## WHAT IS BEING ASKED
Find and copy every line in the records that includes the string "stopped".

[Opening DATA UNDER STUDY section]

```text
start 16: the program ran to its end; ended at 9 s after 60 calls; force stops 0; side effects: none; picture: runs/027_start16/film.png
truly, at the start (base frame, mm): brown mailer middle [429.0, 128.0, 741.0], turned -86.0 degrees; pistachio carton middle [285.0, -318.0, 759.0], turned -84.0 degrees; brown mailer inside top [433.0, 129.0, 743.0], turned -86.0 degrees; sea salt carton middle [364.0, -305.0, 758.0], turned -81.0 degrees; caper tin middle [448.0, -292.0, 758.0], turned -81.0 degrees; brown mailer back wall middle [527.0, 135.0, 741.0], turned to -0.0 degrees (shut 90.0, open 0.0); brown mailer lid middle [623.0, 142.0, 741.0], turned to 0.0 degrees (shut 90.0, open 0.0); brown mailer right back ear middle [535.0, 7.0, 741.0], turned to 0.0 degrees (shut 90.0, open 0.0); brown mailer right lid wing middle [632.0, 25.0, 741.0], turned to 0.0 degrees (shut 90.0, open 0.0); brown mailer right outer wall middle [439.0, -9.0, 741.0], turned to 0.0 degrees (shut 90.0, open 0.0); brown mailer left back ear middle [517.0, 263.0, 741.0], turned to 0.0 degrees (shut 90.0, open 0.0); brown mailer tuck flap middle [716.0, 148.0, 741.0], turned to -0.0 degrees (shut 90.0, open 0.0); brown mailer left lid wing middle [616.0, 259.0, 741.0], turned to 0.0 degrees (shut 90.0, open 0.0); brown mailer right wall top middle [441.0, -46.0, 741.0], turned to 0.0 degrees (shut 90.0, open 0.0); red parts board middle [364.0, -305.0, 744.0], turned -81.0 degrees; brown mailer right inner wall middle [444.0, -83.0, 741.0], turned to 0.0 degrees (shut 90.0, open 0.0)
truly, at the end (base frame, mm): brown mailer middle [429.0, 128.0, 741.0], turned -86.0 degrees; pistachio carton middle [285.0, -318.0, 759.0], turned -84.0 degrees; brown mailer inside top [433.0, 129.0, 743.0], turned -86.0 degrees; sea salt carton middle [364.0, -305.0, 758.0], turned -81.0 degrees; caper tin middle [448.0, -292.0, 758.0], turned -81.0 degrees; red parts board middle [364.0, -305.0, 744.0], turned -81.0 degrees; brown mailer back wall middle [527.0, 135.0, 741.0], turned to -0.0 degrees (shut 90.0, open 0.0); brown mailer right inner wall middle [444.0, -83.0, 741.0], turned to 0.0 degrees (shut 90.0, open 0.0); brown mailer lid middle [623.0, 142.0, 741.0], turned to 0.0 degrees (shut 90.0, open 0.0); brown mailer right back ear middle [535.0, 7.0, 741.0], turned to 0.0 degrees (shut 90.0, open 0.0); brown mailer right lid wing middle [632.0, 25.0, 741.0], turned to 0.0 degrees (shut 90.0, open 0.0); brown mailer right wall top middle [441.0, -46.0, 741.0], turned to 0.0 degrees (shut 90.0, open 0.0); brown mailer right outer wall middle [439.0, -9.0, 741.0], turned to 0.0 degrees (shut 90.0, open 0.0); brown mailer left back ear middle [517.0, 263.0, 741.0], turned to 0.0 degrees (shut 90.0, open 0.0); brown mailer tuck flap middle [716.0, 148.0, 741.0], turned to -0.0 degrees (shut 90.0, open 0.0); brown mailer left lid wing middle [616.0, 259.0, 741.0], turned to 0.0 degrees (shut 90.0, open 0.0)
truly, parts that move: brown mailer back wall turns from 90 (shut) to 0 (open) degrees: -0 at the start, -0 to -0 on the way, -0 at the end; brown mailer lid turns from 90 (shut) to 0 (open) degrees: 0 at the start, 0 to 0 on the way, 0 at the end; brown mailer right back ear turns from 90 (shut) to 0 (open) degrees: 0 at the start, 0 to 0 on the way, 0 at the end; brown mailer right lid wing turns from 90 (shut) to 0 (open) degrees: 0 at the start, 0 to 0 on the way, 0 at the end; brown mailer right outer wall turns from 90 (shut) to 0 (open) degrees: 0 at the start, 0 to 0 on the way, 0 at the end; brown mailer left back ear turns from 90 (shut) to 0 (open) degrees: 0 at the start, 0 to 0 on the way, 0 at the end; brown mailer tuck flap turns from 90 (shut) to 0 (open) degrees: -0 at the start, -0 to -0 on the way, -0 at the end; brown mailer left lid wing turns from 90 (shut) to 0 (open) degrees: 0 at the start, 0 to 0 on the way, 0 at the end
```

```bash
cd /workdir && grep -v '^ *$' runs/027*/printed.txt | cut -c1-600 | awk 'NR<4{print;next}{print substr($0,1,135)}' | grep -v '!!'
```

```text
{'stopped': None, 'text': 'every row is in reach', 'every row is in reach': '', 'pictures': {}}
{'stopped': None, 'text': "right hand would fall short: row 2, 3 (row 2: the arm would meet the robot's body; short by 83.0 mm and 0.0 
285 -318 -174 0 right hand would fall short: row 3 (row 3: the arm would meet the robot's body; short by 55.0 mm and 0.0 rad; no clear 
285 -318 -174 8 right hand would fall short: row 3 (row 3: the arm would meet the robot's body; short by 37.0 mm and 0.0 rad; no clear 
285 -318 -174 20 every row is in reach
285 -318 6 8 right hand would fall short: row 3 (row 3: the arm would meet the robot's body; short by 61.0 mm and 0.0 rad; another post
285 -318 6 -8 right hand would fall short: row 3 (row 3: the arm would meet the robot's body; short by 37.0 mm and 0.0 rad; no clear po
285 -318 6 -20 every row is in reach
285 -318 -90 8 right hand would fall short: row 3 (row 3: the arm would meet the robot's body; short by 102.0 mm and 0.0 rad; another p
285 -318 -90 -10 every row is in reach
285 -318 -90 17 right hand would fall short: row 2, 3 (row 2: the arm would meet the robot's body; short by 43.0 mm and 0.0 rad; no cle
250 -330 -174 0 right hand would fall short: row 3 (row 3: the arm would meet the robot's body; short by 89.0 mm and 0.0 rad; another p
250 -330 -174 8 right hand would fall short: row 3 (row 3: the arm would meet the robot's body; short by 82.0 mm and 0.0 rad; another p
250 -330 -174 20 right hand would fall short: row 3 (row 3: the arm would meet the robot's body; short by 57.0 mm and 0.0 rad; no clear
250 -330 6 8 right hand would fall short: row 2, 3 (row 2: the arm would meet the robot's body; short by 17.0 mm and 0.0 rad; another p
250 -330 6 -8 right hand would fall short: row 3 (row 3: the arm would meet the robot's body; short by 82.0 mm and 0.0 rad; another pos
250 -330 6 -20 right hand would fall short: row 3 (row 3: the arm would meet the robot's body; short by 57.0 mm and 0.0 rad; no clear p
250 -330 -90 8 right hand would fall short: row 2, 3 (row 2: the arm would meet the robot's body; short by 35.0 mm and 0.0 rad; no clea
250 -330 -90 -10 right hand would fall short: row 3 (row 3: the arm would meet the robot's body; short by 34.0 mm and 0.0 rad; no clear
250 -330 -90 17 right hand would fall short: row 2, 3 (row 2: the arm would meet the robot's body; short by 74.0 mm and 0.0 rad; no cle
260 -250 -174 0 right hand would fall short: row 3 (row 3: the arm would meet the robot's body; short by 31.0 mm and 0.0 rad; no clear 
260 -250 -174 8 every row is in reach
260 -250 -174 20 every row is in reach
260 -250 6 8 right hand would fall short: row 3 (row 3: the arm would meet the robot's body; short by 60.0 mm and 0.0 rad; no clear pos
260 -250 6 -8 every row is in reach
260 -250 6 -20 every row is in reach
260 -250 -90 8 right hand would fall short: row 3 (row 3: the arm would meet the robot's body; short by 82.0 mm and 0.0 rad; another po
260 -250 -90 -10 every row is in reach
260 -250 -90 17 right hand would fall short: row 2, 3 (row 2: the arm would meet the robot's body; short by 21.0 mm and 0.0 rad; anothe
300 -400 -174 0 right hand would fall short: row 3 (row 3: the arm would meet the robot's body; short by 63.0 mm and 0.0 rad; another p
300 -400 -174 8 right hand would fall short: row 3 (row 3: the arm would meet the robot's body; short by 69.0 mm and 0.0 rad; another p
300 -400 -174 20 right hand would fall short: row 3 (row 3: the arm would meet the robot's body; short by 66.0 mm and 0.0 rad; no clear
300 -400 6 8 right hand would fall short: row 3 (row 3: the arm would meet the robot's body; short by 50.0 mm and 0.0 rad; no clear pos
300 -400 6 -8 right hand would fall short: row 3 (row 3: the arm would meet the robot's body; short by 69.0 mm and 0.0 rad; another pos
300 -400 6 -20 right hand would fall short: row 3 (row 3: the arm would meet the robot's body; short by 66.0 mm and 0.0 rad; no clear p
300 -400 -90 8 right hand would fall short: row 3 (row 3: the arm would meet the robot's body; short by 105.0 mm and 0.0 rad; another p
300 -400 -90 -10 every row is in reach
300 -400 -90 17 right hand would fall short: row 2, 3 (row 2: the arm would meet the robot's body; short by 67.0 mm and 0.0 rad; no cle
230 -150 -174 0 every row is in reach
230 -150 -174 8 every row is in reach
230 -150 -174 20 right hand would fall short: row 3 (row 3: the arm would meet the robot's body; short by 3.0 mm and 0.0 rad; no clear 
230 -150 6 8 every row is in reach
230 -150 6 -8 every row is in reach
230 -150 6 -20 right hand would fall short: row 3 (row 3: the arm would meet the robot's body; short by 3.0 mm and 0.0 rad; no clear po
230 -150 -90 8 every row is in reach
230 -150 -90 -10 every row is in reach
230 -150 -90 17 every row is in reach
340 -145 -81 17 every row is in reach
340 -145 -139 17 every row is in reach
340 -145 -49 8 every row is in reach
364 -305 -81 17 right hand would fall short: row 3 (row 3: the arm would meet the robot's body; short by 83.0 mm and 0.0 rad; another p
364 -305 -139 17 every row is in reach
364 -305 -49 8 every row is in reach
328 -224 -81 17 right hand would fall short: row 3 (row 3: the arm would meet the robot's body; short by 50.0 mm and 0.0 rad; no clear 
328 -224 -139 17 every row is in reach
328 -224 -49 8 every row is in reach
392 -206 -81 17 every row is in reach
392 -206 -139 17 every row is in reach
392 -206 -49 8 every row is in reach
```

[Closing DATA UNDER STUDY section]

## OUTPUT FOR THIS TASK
{'stopped': None, 'text': 'every row is in reach', 'every row is in reach': '', 'pictures': {}}
{'stopped': None, 'text': "right hand would fall short: row 2, 3 (row 2: the arm would meet the robot's body; short by 83.0 mm and 0.0 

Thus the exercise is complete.